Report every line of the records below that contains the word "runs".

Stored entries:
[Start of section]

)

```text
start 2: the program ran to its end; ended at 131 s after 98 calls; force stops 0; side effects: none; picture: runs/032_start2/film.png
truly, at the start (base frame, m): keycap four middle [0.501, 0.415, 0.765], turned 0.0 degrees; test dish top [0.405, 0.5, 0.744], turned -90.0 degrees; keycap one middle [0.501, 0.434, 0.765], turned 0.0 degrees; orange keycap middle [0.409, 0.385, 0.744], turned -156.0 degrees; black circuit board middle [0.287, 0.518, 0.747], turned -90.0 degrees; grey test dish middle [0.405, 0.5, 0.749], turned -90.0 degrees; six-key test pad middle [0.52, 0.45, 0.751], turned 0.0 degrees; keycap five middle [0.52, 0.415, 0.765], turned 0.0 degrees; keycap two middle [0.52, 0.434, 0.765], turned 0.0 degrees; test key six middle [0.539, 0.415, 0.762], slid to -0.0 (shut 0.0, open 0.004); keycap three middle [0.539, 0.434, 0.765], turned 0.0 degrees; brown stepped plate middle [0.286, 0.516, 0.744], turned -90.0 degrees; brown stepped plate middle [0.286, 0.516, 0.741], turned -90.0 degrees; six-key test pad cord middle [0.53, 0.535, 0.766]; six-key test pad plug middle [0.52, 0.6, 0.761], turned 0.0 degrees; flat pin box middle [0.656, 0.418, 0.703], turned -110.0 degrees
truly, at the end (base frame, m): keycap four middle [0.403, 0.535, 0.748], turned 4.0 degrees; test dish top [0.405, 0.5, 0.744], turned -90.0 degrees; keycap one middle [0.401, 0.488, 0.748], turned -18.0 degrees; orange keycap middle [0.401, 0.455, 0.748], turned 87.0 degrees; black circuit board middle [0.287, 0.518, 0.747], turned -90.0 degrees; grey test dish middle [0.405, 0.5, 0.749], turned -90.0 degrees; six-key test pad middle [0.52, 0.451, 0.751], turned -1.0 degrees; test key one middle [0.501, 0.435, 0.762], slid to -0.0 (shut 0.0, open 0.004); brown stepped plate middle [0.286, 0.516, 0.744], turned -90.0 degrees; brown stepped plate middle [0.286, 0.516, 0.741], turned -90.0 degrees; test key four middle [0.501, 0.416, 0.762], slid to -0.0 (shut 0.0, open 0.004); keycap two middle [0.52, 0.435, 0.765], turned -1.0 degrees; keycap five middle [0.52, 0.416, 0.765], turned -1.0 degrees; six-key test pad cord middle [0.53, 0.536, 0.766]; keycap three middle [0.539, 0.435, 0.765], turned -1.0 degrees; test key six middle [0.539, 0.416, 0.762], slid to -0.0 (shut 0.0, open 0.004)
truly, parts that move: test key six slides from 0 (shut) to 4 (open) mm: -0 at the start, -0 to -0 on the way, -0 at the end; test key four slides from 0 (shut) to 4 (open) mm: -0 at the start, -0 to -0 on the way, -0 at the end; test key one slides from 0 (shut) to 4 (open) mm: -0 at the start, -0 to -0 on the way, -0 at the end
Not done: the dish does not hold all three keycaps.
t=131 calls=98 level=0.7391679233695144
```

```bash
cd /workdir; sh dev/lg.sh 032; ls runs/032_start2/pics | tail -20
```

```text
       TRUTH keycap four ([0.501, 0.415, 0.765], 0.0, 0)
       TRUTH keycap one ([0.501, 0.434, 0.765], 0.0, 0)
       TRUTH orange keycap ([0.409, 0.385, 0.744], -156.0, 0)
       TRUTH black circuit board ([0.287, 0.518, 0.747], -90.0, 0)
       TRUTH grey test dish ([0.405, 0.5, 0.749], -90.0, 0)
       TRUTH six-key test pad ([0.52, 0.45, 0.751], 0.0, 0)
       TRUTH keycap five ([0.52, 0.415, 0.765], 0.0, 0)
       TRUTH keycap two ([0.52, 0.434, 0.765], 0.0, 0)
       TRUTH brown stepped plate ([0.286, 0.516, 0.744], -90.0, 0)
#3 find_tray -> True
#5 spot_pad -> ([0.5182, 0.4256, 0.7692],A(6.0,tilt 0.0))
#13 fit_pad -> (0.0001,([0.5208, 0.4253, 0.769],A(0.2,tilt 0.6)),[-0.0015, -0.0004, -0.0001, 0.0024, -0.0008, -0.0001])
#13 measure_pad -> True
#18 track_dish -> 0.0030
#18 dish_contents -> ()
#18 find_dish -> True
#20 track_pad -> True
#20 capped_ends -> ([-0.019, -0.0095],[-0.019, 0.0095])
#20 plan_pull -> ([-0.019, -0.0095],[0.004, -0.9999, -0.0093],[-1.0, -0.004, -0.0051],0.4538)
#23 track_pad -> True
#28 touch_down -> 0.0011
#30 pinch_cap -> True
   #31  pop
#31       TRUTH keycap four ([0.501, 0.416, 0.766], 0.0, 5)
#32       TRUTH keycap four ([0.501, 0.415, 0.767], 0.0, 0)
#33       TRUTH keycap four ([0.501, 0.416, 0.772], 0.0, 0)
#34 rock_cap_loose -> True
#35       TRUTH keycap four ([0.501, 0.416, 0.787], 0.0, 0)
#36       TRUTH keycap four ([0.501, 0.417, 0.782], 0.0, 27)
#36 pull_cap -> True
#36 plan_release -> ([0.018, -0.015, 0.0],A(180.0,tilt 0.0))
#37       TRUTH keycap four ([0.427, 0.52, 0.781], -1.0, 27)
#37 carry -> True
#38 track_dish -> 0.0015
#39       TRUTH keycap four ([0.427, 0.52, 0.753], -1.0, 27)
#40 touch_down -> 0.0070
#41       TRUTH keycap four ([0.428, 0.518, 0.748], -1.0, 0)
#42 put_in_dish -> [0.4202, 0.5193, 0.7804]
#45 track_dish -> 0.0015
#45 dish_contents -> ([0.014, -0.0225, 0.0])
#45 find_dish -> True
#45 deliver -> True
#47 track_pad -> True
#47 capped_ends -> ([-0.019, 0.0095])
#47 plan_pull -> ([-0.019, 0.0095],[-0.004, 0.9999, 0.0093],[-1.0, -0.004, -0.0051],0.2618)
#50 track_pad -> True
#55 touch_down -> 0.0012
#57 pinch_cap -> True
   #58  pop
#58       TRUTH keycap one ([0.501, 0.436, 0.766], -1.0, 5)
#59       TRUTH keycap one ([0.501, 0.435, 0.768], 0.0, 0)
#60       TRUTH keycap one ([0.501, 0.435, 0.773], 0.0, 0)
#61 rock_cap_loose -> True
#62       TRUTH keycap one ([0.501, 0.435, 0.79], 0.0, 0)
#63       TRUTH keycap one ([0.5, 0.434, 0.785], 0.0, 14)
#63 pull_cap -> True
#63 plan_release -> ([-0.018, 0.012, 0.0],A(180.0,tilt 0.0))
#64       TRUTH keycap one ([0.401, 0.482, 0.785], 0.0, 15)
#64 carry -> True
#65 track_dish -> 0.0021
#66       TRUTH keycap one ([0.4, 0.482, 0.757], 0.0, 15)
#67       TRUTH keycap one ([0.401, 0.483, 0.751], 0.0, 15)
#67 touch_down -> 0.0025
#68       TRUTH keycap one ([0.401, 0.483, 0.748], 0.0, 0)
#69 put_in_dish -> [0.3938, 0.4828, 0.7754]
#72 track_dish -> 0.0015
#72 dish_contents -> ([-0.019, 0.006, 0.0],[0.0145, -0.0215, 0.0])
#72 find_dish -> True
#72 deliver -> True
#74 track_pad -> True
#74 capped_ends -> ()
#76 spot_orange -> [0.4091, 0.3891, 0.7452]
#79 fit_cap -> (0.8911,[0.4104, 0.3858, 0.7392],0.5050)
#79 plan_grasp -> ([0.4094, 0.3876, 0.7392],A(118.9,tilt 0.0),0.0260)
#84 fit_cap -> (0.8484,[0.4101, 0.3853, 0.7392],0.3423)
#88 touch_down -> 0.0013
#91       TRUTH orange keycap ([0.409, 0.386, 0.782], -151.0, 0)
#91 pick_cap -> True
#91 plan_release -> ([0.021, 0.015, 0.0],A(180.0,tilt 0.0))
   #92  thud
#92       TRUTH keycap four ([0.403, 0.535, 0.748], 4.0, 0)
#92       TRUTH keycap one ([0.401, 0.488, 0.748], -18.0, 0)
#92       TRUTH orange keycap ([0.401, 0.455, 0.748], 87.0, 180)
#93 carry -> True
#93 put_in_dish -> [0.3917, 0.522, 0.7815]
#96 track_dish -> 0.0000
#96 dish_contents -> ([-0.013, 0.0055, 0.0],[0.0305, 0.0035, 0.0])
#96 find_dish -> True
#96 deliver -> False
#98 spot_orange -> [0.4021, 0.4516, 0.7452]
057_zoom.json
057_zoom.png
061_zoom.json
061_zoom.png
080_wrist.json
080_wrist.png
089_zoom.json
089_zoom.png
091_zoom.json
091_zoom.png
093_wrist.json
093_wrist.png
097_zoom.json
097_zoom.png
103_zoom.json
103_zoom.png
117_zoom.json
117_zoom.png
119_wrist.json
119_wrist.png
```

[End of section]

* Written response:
start 2: the program ran to its end; ended at 131 s after 98 calls; force stops 0; side effects: none; picture: runs/032_start2/film.png
cd /workdir; sh dev/lg.sh 032; ls runs/032_start2/pics | tail -20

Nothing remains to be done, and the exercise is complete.